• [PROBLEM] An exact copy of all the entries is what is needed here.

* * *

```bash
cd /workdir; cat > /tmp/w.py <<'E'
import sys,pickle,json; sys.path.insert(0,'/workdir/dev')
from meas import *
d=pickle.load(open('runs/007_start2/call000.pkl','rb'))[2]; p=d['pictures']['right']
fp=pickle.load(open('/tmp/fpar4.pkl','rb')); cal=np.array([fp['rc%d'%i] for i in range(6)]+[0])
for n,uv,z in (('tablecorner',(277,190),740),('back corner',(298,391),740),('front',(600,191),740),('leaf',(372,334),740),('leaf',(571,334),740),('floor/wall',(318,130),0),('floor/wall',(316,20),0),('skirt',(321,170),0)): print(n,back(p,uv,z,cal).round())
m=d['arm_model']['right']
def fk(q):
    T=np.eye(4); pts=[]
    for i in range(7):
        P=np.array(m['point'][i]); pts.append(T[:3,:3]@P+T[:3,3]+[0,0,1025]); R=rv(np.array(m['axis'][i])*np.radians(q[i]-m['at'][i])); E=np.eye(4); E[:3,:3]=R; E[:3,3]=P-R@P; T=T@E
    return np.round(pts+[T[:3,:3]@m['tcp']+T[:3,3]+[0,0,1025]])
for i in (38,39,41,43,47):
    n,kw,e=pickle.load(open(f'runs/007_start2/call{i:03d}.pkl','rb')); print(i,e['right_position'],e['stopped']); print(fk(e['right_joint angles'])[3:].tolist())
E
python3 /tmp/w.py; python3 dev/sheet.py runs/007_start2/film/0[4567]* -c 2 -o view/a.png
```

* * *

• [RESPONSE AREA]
```bash
cd /workdir; cat > /tmp/w.py <<'E'
import sys,pickle,json; sys.path.insert(0,'/workdir/dev')
from meas import *
d=pickle.load(open('runs/007_start2/call000.pkl','rb'))[2]; p=d['pictures']['right']
fp=pickle.load(open('/tmp/fpar4.pkl','rb')); cal=np.array([fp['rc%d'%i] for i in range(6)]+[0])
for n,uv,z in (('tablecorner',(277,190),740),('back corner',(298,391),740),('front',(600,191),740),('leaf',(372,334),740),('leaf',(571,334),740),('floor/wall',(318,130),0),('floor/wall',(316,20),0),('skirt',(321,170),0)): print(n,back(p,uv,z,cal).round())
m=d['arm_model']['right']
def fk(q):
    T=np.eye(4); pts=[]
    for i in range(7):
        P=np.array(m['point'][i]); pts.append(T[:3,:3]@P+T[:3,3]+[0,0,1025]); R=rv(np.array(m['axis'][i])*np.radians(q[i]-m['at'][i])); E=np.eye(4); E[:3,:3]=R; E[:3,3]=P-R@P; T=T@E
    return np.round(pts+[T[:3,:3]@m['tcp']+T[:3,3]+[0,0,1025]])
for i in (38,39,41,43,47):
    n,kw,e=pickle.load(open(f'runs/007_start2/call{i:03d}.pkl','rb')); print(i,e['right_position'],e['stopped']); print(fk(e['right_joint angles'])[3:].tolist())
E
python3 /tmp/w.py; python3 dev/sheet.py runs/007_start2/film/0[4567]* -c 2 -o view/a.png
```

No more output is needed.